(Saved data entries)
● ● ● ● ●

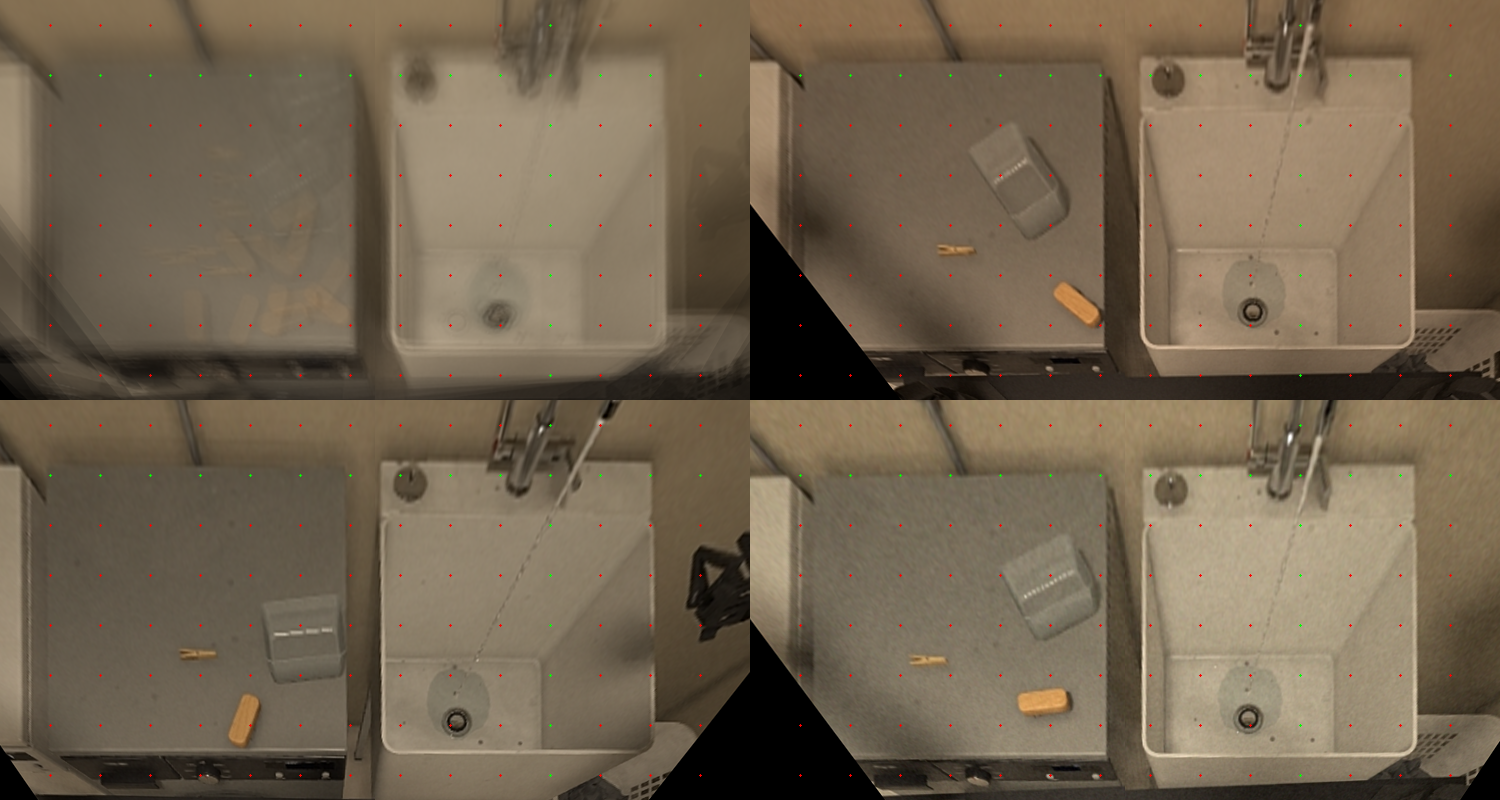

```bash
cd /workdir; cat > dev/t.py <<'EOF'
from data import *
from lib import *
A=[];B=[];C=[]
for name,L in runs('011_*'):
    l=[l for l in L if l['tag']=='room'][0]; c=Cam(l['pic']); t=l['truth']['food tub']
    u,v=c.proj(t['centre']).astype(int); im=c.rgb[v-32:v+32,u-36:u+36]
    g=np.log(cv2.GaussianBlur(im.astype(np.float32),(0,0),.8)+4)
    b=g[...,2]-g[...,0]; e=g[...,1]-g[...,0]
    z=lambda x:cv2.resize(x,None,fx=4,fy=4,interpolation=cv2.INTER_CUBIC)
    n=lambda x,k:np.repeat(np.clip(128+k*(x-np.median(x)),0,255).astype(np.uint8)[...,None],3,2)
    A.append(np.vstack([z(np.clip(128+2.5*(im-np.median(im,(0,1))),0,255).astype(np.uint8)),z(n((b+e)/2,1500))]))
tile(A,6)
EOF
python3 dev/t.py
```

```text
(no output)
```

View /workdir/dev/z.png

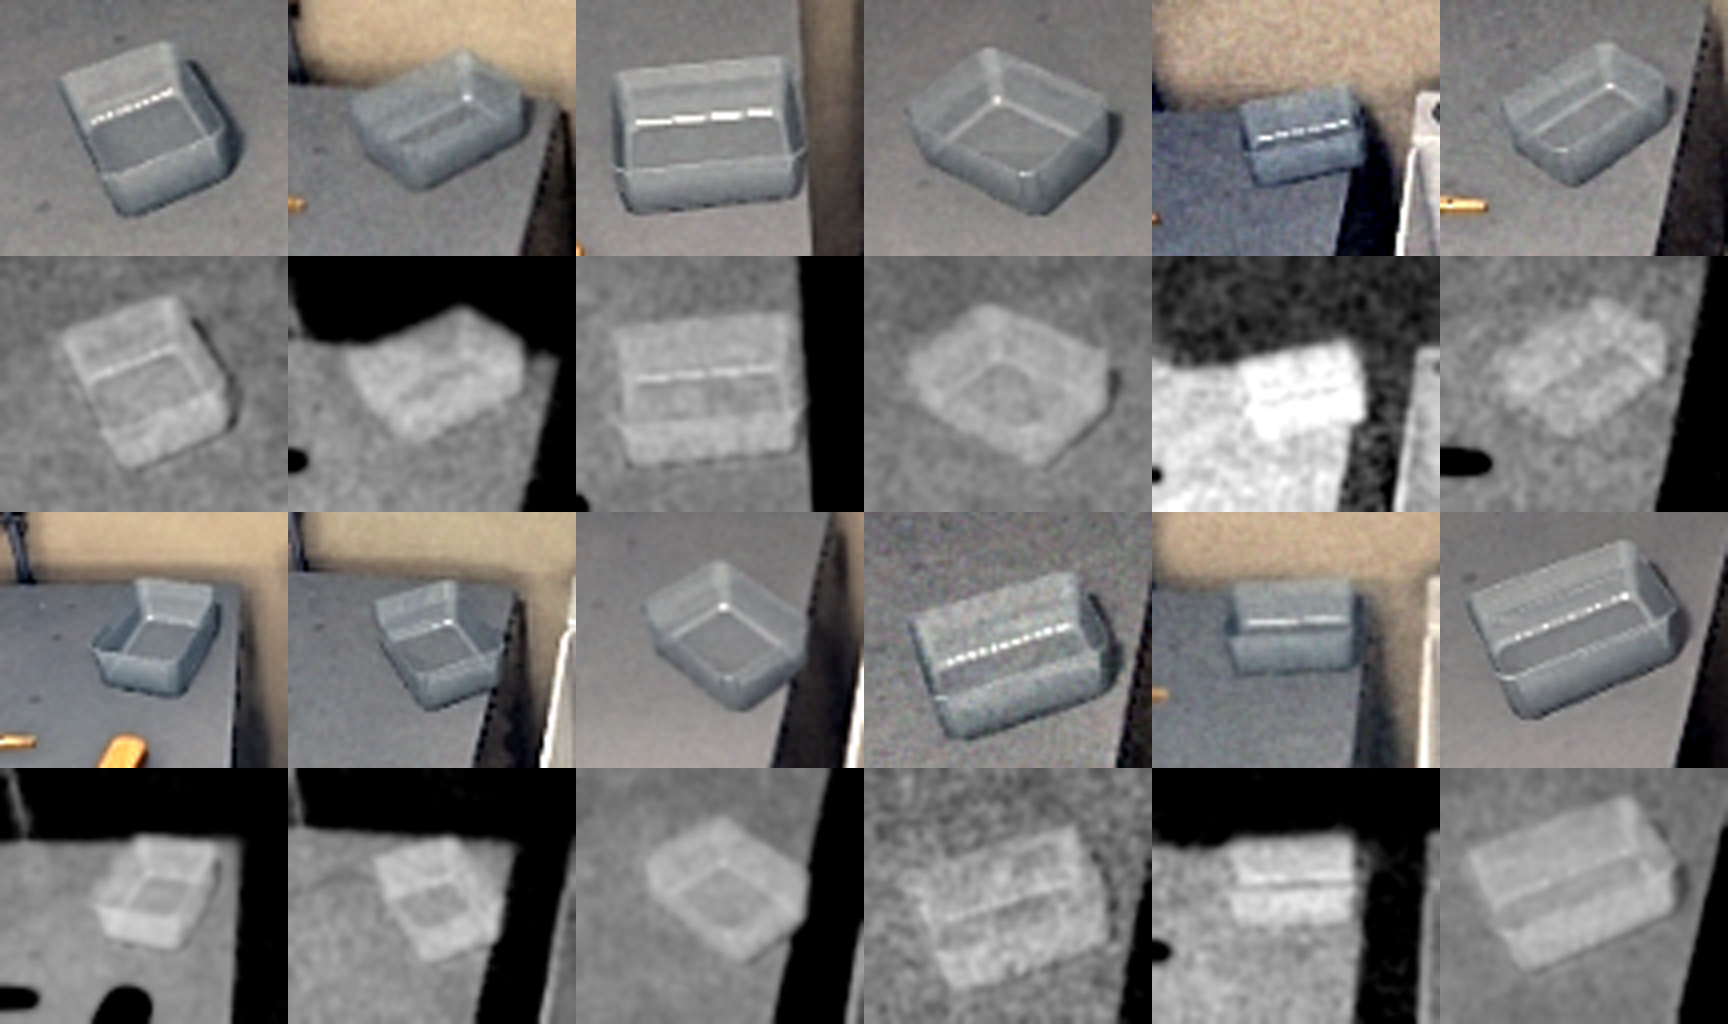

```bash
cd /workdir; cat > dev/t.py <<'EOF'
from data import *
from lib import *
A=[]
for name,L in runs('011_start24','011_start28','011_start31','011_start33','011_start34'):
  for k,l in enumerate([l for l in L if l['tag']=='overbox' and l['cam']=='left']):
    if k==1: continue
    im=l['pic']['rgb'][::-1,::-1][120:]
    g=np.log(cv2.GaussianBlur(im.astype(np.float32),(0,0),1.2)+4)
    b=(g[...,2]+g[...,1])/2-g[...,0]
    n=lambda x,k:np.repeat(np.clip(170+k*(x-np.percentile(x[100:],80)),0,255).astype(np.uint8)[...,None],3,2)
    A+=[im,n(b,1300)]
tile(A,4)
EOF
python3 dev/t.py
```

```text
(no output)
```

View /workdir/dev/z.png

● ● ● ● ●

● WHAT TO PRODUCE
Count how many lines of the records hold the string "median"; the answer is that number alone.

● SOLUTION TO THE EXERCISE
2